大部分的刀劍男士在過往的生活中從未到達過海邊,更別提看過海鮮類的食物了,好比說經常負責廚房工作的燭台切光忠就望著那堆不久前還活跳跳的鮮蝦苦惱好一段時間,剛回到本丸的第二部隊正在洗漱,浴室的方向傳來刀劍男士閒聊的聲音,廚房內的電鍋正冒出滾滾白煙,燭台切光忠能聽見內廊傳來這棟建築物內唯一的非練武者正逐漸逼近,不甚紮實的踏地不若過去那些將軍夫人的零碎小步,卻又不像一般男子那種邁開大步的行走方式,燭台切光忠將味噌自盒中挖出,泡進熱水裡頭用筷子慢慢攪散,隨後半掩住廚房的布簾被撥開,相對他顯得嬌小許多的女性走進室內。
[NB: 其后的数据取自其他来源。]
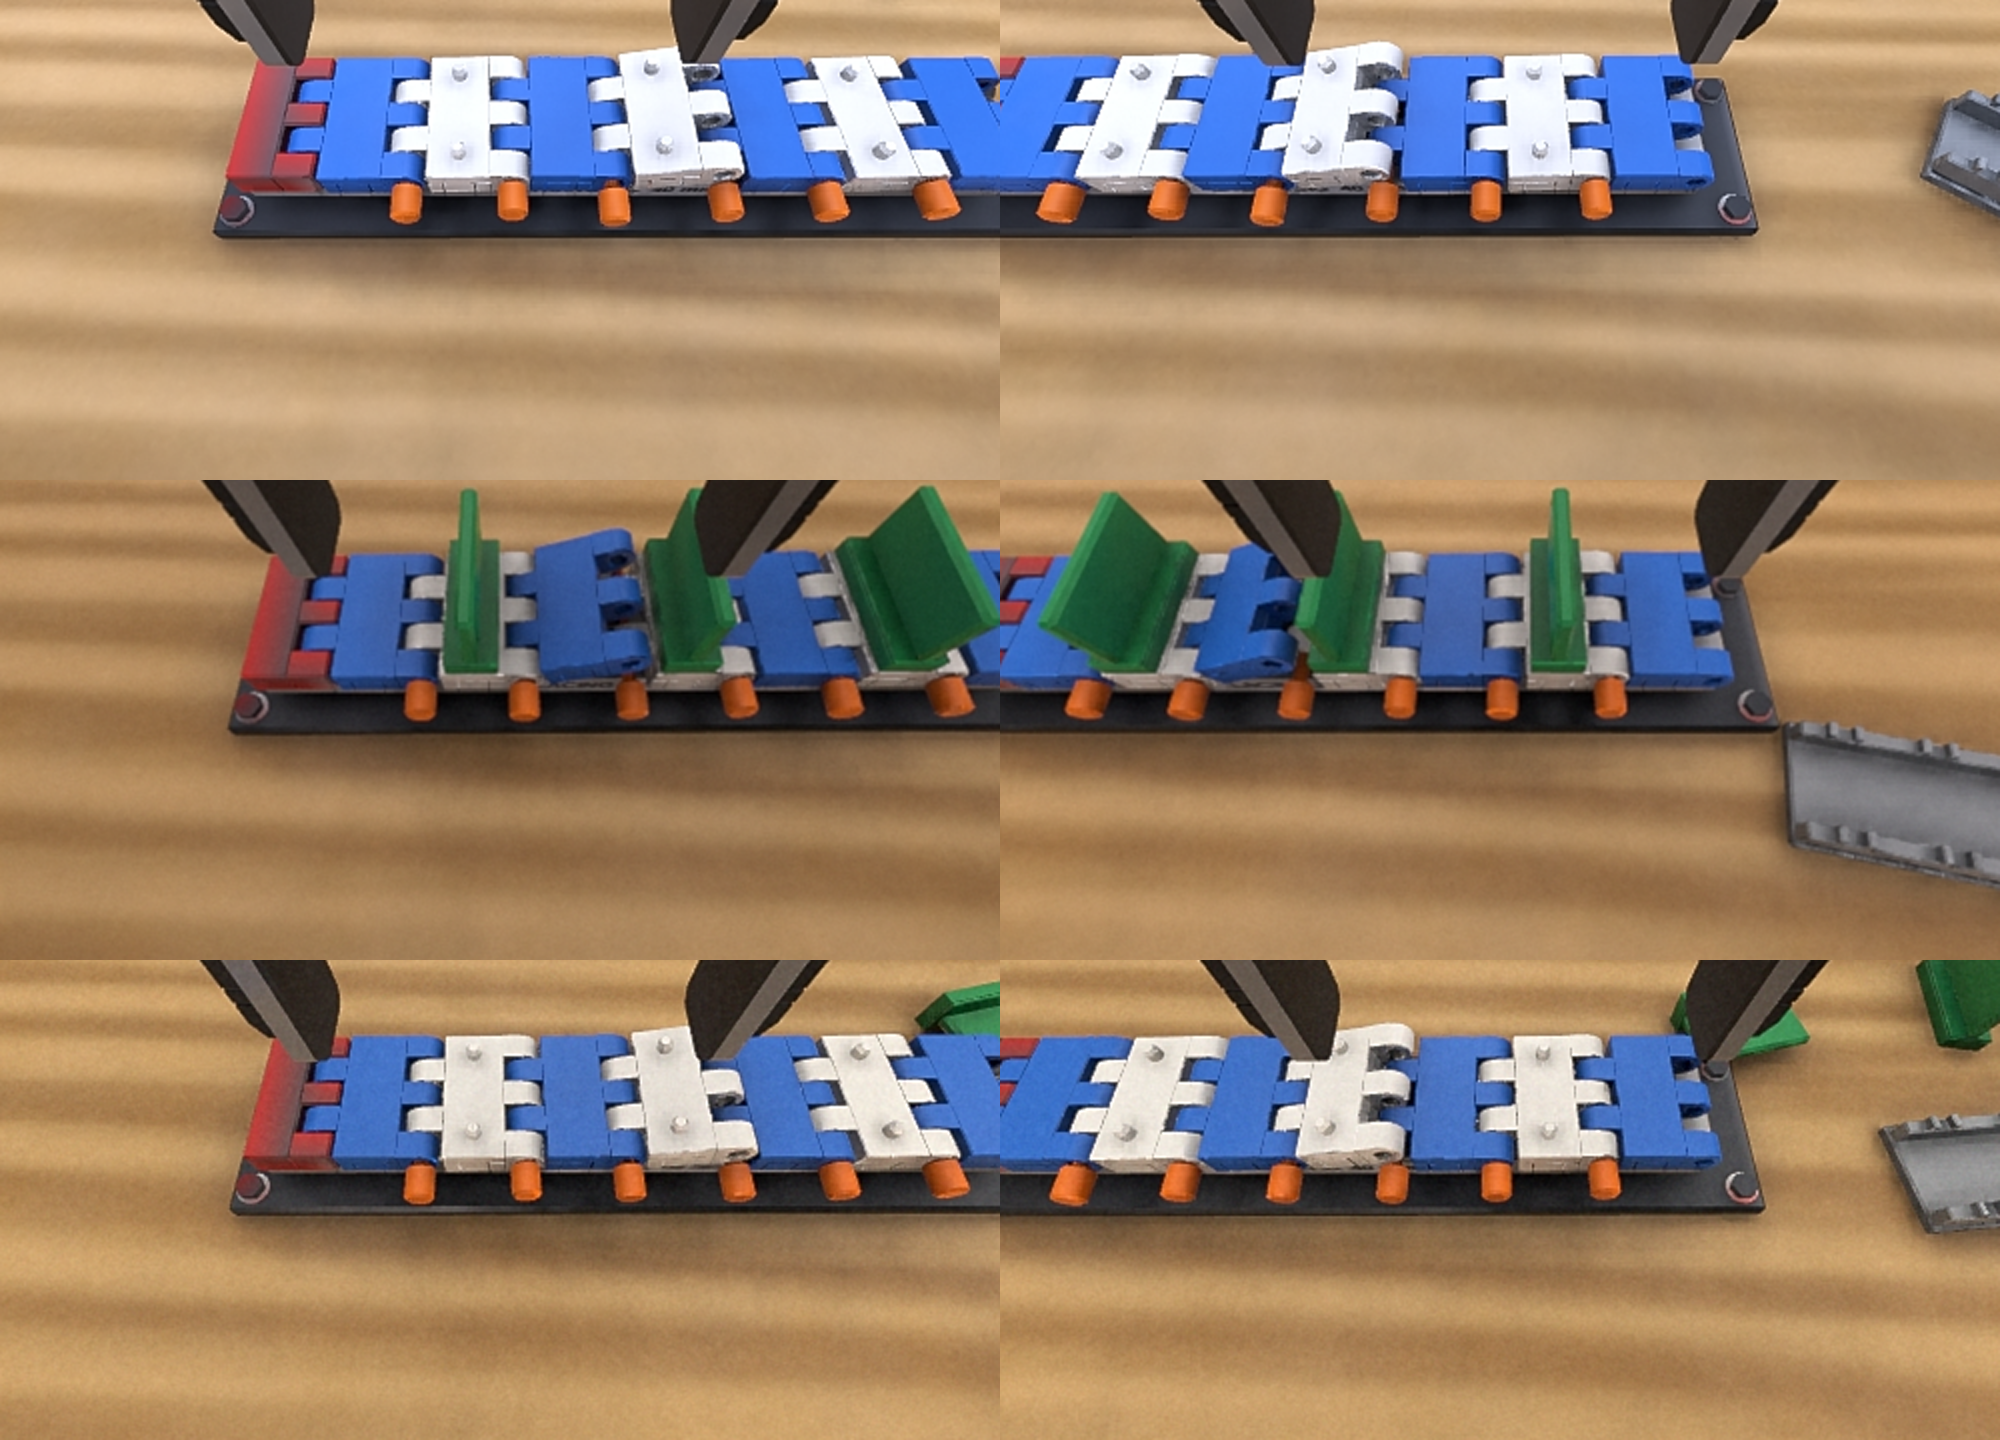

審神者平日不怎麼干涉刀劍男士在本丸內的生活,生活用品也由他們開口後,審神者上報予陰陽寮語文科省,再由厚生省批准提供,虧身為刀劍的附喪神並無太多物質要求,她寬鬆的管理從未出現差池,不特別主張自己的權威自然也讓某些刀劍將審神者視為小輩或者平輩,僅在口頭上維持對主的敬稱。

「今天吃蝦子啊。」審神者雙手抱胸,露出有些好奇的眼神看著盛在鍋中的大量甲殼類動物。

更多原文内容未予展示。